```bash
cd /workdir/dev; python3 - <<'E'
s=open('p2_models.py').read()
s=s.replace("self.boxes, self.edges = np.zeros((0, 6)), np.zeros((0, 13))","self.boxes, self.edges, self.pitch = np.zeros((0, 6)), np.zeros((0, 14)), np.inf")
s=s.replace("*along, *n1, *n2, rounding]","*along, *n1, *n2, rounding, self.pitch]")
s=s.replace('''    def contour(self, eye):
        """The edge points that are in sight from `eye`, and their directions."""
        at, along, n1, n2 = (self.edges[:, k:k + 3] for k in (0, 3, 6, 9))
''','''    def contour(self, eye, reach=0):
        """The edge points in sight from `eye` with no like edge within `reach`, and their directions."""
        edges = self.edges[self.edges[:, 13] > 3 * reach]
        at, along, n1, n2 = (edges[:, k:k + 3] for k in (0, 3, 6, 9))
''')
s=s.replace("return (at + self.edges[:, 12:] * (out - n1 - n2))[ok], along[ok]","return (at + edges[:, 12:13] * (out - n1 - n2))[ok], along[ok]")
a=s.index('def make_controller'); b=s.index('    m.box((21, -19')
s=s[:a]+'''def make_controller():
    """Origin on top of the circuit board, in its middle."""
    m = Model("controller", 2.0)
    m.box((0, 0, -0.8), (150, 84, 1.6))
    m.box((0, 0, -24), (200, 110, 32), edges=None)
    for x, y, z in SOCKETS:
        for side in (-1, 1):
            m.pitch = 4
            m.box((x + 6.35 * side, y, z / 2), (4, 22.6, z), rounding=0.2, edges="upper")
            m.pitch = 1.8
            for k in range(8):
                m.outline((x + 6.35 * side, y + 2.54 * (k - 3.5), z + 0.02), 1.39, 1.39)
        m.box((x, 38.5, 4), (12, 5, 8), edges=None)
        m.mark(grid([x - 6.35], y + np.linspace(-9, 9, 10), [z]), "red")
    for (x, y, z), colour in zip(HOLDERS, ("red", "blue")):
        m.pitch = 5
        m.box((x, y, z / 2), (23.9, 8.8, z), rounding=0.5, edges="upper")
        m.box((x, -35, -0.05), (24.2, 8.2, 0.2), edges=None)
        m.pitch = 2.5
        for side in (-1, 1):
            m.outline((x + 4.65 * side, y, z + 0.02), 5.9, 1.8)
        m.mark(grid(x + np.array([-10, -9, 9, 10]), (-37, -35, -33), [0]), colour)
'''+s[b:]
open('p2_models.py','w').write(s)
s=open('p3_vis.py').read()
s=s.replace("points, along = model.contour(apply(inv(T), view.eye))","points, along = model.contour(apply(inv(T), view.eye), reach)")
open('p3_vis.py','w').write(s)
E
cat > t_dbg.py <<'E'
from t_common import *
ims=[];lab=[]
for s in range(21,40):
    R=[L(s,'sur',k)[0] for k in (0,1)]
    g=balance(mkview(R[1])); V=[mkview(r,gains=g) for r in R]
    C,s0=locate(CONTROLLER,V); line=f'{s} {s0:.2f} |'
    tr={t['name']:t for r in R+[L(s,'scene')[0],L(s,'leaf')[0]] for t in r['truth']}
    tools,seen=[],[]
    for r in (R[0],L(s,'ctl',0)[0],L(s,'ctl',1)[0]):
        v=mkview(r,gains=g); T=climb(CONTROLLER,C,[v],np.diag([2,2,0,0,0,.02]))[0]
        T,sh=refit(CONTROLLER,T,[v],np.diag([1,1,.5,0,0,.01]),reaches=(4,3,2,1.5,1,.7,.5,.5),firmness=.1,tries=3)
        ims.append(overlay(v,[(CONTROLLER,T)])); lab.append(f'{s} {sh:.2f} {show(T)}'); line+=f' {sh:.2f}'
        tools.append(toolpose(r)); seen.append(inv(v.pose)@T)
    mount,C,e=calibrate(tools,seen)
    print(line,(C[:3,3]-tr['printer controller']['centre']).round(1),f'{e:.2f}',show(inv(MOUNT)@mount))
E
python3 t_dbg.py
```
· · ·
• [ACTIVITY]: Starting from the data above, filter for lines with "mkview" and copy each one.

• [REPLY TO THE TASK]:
    g=balance(mkview(R[1])); V=[mkview(r,gains=g) for r in R]
        v=mkview(r,gains=g); T=climb(CONTROLLER,C,[v],np.diag([2,2,0,0,0,.02]))[0]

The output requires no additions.